Comments on News and Primary Papers
  Comment by:  Ilya Bezprozvanny
Submitted 5 June 2009  |  Permalink Posted 5 June 2009

The paper by Tabuchi at al. is a fascinating study that uses genetic approach to investigate the importance of γ-secretase activity for neuronal survival. The authors generated floxed nicastrin mice and crossed them with the α-CaMKII-Cre transgenic driver line that expresses Cre recombinase specifically in the excitatory neurons of postnatal forebrain. The resulting nicastrin cKO mouse line appears to be essentially normal at two months of age. By the age of six and nine months, nicastrin cKO mice developed age-dependent memory deficits, displaying apoptotic loss of cortical neurons and active gliosis. The phenotype of aging nicastrin cKO mice is very similar to the phenotype of presenilin cDKO mice that Jie Shen’s group previously described (1). The authors conclude that 1) γ-secretase activity is essential for neuronal survival; and that 2) γ-secretase independent functions of presenilins, such as ER Ca2+ leak function (2), are not important for neuronal survival in this context.

The experimental design is very elegant and leaves no doubt that γ-secretase function is...  Read more


  Comment by:  Taisuke Tomita
Submitted 10 June 2009  |  Permalink Posted 10 June 2009

In this paper, Tabuchi et al. report a novel mouse that specifically lacks the nicastrin gene in excitatory neurons. Nicastrin cKO mice showed memory impairment and age-dependent cortical neuron loss, similar phenotypes to the PS cDKO mice. Of note, the nicastrin cKO mice showed significant memory impairment at two months of age. At this stage, the gross brain morphology was normal, suggesting that “functional” defects would have already occurred by the deletion of nicastrin gene, presumably the complete loss of γ-secretase activity in neurons. These data implicate that the neuronal γ-substrate is functionally important in learning and memory without significant synaptic loss or neuron death. Thus, unveiling the molecular mechanism whereby the cKO neurons showed functional defects is an important issue to consider the physiological role of the γ-secretase activity in the brain.

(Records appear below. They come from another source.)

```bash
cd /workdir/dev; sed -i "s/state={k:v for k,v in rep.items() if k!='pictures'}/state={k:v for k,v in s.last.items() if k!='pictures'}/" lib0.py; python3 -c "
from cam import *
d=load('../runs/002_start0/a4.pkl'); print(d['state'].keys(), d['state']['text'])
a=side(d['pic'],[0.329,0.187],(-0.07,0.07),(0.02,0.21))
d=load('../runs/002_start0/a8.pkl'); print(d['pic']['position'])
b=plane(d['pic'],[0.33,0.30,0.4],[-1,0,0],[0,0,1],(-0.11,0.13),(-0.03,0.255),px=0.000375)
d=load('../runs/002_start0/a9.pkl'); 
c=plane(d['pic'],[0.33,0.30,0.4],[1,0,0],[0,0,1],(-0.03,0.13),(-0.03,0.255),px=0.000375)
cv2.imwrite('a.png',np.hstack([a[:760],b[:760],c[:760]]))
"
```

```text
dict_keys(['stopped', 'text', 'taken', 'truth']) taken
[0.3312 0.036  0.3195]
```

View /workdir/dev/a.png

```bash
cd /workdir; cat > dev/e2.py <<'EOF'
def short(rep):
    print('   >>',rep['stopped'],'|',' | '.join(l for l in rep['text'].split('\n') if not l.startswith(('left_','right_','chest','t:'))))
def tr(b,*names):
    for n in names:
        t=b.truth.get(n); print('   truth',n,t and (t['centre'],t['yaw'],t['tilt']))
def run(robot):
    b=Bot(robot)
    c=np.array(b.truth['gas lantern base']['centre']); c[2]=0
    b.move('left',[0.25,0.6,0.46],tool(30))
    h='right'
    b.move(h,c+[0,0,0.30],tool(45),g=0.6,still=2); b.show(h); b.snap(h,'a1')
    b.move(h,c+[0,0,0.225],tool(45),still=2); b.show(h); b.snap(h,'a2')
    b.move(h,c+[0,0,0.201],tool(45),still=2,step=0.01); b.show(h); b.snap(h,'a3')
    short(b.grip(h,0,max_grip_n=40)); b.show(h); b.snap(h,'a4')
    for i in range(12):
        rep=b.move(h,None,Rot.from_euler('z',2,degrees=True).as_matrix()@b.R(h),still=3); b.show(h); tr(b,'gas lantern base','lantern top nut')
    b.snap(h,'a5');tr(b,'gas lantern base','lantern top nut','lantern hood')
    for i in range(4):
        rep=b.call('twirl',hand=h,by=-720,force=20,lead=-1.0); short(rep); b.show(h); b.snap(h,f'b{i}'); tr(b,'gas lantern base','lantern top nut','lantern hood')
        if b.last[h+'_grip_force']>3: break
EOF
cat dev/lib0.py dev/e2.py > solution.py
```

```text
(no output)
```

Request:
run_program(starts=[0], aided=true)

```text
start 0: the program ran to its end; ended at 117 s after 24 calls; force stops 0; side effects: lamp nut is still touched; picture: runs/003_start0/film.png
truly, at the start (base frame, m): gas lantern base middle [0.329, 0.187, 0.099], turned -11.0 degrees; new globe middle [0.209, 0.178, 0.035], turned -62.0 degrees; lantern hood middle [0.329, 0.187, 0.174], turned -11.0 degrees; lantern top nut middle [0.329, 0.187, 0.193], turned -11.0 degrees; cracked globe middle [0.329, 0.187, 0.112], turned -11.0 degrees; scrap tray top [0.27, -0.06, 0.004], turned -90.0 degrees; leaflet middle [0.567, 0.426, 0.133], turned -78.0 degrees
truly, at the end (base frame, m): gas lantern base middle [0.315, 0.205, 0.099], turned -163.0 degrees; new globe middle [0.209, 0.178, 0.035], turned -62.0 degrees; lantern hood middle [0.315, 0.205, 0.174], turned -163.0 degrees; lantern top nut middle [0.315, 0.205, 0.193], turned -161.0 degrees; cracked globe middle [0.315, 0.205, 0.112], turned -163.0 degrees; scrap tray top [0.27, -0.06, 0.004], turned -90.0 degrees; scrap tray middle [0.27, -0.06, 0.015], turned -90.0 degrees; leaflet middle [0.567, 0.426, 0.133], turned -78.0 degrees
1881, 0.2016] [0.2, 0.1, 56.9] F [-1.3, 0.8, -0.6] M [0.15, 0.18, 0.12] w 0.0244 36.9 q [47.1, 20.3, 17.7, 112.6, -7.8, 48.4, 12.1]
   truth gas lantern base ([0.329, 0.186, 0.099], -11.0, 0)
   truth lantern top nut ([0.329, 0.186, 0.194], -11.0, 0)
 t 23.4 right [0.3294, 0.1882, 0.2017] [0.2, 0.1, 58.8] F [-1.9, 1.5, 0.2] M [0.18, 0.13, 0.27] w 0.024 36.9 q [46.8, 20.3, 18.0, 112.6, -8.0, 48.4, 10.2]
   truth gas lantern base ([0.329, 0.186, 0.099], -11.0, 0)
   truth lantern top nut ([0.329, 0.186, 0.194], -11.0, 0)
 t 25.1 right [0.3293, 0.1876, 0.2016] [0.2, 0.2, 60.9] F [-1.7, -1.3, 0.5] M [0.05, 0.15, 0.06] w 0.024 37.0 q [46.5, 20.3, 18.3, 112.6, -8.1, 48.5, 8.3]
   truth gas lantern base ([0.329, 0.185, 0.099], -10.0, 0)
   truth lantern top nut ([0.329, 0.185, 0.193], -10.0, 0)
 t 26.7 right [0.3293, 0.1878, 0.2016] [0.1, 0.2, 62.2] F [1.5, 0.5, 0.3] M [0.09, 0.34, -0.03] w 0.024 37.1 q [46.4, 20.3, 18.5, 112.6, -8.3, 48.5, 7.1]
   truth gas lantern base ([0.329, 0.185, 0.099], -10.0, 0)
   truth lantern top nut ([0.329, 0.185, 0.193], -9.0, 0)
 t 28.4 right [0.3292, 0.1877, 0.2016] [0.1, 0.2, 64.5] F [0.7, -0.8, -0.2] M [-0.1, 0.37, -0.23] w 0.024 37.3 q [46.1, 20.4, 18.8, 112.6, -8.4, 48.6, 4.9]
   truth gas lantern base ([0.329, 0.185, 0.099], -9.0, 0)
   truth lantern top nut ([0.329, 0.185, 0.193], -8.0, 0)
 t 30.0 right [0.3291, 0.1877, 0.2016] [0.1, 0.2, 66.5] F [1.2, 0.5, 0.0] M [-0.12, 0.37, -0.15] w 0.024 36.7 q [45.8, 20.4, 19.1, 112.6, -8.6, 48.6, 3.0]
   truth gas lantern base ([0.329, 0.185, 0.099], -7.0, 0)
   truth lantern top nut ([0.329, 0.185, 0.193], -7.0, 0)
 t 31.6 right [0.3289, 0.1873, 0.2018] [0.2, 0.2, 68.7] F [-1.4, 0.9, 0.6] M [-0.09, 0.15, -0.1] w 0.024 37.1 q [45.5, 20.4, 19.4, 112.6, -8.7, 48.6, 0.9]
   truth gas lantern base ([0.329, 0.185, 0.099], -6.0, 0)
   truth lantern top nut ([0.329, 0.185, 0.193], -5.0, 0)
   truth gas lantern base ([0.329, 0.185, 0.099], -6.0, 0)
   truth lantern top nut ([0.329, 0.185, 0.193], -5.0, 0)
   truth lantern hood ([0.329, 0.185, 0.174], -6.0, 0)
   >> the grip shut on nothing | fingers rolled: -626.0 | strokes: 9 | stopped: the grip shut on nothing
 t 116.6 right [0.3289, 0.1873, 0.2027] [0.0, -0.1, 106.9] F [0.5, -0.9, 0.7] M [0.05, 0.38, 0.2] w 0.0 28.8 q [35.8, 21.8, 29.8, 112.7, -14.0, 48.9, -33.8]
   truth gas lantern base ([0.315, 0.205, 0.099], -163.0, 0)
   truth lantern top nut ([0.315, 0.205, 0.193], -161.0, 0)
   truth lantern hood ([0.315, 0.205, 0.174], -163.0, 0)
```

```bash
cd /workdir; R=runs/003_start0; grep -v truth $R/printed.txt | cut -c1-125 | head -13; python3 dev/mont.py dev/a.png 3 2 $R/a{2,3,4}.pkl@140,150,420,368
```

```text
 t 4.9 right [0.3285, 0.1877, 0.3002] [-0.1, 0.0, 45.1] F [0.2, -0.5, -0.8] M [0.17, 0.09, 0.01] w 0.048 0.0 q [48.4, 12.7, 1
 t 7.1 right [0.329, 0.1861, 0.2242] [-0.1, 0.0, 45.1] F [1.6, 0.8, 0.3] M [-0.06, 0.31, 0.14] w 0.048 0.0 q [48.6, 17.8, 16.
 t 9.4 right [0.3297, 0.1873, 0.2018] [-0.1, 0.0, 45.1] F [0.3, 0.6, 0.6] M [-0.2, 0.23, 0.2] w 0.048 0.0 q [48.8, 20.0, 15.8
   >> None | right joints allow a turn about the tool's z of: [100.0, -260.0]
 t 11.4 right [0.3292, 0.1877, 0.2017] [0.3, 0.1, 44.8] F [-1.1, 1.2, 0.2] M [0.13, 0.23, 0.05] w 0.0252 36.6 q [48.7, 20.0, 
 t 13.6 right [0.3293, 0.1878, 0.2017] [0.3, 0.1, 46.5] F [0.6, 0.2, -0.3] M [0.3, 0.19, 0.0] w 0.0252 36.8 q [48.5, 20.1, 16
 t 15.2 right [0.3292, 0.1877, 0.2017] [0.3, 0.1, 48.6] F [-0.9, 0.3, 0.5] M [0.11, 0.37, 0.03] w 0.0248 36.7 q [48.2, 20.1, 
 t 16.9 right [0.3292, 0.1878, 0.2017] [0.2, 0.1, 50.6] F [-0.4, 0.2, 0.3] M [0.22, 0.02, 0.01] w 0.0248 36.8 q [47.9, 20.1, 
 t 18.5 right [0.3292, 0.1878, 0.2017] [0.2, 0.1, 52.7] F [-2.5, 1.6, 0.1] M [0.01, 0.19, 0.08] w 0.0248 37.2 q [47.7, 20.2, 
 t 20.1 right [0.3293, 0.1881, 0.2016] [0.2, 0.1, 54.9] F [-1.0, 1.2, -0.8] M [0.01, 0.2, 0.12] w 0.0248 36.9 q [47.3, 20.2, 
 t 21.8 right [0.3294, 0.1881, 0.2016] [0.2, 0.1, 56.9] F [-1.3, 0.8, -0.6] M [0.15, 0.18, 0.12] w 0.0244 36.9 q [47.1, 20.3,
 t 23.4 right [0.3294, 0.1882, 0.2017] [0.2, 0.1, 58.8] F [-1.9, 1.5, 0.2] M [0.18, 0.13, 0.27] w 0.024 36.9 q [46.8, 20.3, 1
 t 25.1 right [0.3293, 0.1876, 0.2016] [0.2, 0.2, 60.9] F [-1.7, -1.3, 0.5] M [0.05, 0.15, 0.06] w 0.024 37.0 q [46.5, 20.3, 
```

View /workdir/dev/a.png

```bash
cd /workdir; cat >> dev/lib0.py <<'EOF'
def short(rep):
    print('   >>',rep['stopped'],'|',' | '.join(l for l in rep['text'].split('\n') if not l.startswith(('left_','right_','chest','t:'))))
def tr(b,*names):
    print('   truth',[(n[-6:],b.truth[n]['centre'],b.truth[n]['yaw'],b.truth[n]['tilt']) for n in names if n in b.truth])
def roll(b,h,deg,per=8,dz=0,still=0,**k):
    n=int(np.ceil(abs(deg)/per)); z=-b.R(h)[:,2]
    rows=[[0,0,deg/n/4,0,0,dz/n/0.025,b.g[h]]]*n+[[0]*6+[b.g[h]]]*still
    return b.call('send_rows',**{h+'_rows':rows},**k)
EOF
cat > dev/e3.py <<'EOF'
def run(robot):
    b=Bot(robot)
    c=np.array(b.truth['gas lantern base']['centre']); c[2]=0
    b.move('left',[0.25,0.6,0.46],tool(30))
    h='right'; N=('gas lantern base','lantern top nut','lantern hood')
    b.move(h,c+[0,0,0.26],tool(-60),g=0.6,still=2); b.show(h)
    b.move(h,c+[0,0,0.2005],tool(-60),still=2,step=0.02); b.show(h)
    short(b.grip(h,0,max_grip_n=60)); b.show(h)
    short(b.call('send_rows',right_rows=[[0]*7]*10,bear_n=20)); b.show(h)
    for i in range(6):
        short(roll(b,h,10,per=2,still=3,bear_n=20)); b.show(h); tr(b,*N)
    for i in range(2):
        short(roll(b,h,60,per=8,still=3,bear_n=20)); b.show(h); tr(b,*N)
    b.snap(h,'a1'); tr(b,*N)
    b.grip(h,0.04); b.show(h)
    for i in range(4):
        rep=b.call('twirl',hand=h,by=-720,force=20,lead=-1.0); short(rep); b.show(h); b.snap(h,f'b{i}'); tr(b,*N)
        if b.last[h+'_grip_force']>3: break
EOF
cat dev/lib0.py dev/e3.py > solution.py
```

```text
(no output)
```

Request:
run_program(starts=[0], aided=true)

View all comments by Taisuke Tomita

  Comment by:  Philippe Marambaud
Submitted 10 June 2009  |  Permalink Posted 10 June 2009

I think this is a very elegant study that reveals the fundamental role of nicastrin in neuronal integrity and memory in adult mice. This work also confirms in vivo, in the adult brain, that nicastrin is essential for the stabilization and activity of the γ-secretase complex. These results are nicely in line with the notion that complete or partial loss of function of presenilins is, per se, neurotoxic.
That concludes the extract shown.